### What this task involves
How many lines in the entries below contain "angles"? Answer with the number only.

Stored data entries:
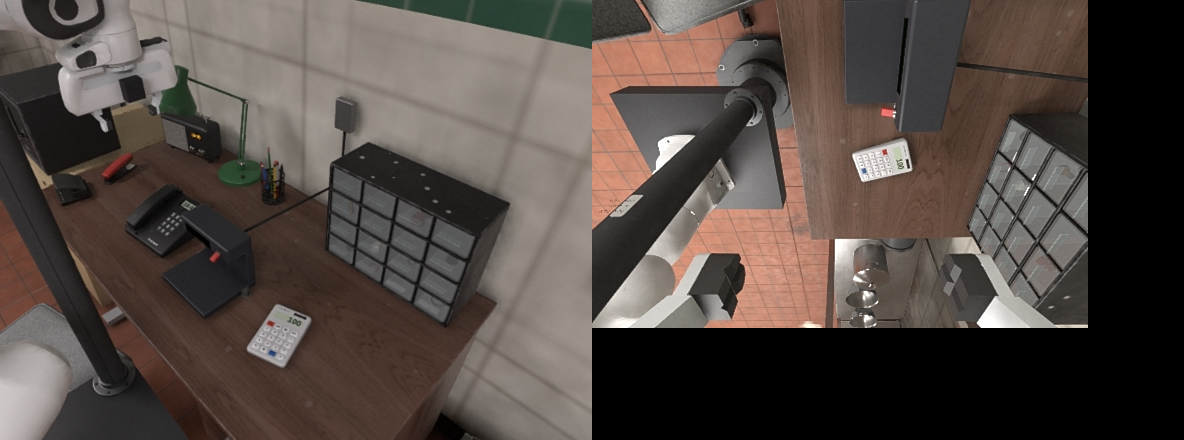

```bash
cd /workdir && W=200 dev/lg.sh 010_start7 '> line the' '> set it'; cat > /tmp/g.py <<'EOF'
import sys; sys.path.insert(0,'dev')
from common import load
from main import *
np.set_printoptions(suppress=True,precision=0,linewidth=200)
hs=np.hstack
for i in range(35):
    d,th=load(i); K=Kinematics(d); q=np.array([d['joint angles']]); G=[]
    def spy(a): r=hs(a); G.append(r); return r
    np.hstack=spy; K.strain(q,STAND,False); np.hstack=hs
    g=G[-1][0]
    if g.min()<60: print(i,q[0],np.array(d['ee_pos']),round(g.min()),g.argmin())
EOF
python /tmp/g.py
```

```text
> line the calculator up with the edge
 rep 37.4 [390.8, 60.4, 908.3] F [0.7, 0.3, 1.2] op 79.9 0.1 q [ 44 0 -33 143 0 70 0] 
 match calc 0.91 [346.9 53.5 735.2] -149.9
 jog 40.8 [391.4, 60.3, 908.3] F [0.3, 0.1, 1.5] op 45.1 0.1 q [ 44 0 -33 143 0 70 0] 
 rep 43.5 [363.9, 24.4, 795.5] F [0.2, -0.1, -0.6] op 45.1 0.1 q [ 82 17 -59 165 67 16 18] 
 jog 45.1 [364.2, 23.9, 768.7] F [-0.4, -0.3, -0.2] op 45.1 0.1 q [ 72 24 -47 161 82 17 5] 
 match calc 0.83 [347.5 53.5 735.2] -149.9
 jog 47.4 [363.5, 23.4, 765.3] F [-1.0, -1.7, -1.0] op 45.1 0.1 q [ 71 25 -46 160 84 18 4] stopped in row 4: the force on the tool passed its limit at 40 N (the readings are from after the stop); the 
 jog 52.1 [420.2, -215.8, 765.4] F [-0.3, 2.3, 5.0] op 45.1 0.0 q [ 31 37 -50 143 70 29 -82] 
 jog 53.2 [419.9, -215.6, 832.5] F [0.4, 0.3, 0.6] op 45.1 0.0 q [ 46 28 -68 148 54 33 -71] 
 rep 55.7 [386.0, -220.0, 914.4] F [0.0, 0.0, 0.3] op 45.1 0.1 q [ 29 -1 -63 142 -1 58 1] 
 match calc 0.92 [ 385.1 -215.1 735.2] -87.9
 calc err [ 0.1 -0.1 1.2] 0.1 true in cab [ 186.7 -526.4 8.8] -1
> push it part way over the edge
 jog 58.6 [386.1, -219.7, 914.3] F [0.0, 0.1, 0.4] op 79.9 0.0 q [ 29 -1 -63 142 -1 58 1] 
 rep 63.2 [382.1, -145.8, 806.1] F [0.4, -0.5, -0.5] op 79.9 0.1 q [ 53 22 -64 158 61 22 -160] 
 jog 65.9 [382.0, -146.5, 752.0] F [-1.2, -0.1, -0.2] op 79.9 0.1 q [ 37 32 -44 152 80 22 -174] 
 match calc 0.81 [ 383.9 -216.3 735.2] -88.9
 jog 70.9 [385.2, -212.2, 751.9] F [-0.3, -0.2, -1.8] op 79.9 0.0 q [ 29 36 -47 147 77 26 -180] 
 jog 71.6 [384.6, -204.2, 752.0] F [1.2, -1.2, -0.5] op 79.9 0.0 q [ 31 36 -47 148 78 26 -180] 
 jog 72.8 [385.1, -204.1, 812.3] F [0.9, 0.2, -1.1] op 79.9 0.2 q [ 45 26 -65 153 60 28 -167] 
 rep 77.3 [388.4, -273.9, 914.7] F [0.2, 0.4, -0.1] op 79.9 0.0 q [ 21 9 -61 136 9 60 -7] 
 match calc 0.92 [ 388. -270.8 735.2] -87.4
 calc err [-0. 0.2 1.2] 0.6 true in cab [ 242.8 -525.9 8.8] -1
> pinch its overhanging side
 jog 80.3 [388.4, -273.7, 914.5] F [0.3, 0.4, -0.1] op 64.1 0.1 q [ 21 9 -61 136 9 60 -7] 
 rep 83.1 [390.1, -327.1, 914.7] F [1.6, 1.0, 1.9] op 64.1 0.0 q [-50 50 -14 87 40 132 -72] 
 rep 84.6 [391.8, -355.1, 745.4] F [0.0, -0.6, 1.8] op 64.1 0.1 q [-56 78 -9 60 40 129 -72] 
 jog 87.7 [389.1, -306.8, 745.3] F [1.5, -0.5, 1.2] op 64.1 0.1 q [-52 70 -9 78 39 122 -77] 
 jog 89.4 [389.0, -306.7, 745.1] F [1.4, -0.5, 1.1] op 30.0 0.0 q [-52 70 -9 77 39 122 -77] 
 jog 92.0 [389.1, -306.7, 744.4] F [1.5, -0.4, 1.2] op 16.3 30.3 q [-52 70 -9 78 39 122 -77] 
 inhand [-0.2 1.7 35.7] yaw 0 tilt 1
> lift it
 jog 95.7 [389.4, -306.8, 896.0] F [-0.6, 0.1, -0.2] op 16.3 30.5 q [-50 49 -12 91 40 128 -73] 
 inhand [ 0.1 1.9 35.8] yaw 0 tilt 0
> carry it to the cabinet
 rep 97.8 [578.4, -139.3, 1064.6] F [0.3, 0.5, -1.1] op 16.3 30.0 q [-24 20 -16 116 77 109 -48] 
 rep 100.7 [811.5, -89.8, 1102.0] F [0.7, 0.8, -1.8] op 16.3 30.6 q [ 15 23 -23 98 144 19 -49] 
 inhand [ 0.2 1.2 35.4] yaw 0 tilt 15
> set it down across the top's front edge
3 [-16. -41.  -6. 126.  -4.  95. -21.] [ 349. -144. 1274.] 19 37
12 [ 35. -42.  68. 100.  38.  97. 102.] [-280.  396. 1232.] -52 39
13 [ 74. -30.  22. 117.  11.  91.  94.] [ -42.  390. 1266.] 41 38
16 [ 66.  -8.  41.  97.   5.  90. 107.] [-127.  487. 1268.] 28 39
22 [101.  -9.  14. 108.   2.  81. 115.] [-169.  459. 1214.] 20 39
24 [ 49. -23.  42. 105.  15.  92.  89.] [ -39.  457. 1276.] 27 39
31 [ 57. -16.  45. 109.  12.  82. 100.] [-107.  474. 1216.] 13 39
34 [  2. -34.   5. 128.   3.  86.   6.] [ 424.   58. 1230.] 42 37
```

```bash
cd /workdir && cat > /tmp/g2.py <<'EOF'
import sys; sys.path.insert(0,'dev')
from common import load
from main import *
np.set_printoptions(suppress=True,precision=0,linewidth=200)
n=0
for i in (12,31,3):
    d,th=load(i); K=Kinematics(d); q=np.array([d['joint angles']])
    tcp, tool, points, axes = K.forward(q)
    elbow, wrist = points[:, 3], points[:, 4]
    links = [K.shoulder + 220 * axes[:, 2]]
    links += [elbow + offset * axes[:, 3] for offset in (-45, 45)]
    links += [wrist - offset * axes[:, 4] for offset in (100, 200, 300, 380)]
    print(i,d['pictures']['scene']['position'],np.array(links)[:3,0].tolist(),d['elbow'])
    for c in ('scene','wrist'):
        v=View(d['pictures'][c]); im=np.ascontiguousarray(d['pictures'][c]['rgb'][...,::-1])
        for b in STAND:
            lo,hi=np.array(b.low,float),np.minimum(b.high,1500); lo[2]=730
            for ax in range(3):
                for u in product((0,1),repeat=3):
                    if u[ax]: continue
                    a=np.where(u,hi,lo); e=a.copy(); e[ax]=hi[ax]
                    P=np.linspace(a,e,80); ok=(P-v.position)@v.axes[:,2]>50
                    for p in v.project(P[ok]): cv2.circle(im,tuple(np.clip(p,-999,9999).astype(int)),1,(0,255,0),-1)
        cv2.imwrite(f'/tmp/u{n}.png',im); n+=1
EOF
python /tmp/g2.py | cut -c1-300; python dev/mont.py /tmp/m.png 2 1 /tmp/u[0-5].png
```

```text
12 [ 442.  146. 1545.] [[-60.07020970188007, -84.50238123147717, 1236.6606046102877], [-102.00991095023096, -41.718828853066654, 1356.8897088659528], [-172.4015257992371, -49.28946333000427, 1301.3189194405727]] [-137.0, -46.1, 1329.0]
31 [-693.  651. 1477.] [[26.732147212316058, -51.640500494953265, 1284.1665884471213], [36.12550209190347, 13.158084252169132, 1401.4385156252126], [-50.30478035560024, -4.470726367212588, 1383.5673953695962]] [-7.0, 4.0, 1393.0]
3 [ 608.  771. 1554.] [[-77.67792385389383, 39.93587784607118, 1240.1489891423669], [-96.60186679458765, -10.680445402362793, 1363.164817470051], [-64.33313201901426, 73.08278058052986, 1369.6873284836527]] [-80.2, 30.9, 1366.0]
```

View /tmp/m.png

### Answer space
2